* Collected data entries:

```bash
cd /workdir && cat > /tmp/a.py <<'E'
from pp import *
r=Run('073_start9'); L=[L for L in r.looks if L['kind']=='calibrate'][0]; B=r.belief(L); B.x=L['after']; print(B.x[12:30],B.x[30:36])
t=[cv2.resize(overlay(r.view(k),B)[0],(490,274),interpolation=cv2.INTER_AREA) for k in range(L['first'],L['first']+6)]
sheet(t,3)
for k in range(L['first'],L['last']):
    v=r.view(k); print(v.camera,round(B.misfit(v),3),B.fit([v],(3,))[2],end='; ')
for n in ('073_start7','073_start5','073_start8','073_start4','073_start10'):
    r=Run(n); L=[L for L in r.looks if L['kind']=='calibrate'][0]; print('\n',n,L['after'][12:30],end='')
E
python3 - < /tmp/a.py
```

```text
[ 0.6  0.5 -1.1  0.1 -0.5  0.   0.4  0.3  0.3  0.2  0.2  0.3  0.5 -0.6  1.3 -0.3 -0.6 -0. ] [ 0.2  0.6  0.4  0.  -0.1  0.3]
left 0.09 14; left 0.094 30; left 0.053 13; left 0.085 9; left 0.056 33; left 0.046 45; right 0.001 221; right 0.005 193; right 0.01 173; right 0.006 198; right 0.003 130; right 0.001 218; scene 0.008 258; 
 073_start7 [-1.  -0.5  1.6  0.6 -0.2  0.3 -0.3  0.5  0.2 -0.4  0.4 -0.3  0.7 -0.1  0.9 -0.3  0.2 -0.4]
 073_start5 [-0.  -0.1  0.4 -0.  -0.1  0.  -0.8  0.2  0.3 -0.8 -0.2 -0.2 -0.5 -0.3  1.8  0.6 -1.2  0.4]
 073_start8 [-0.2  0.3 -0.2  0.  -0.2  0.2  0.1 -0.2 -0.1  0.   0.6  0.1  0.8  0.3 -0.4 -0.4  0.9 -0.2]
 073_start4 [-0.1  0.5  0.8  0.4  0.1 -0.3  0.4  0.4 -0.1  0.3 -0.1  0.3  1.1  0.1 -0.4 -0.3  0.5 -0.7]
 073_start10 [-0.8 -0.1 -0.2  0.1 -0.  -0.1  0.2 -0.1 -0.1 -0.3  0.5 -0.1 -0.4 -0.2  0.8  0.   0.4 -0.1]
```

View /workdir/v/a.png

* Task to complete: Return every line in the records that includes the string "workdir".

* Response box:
cd /workdir && cat > /tmp/a.py <<'E'
View /workdir/v/a.png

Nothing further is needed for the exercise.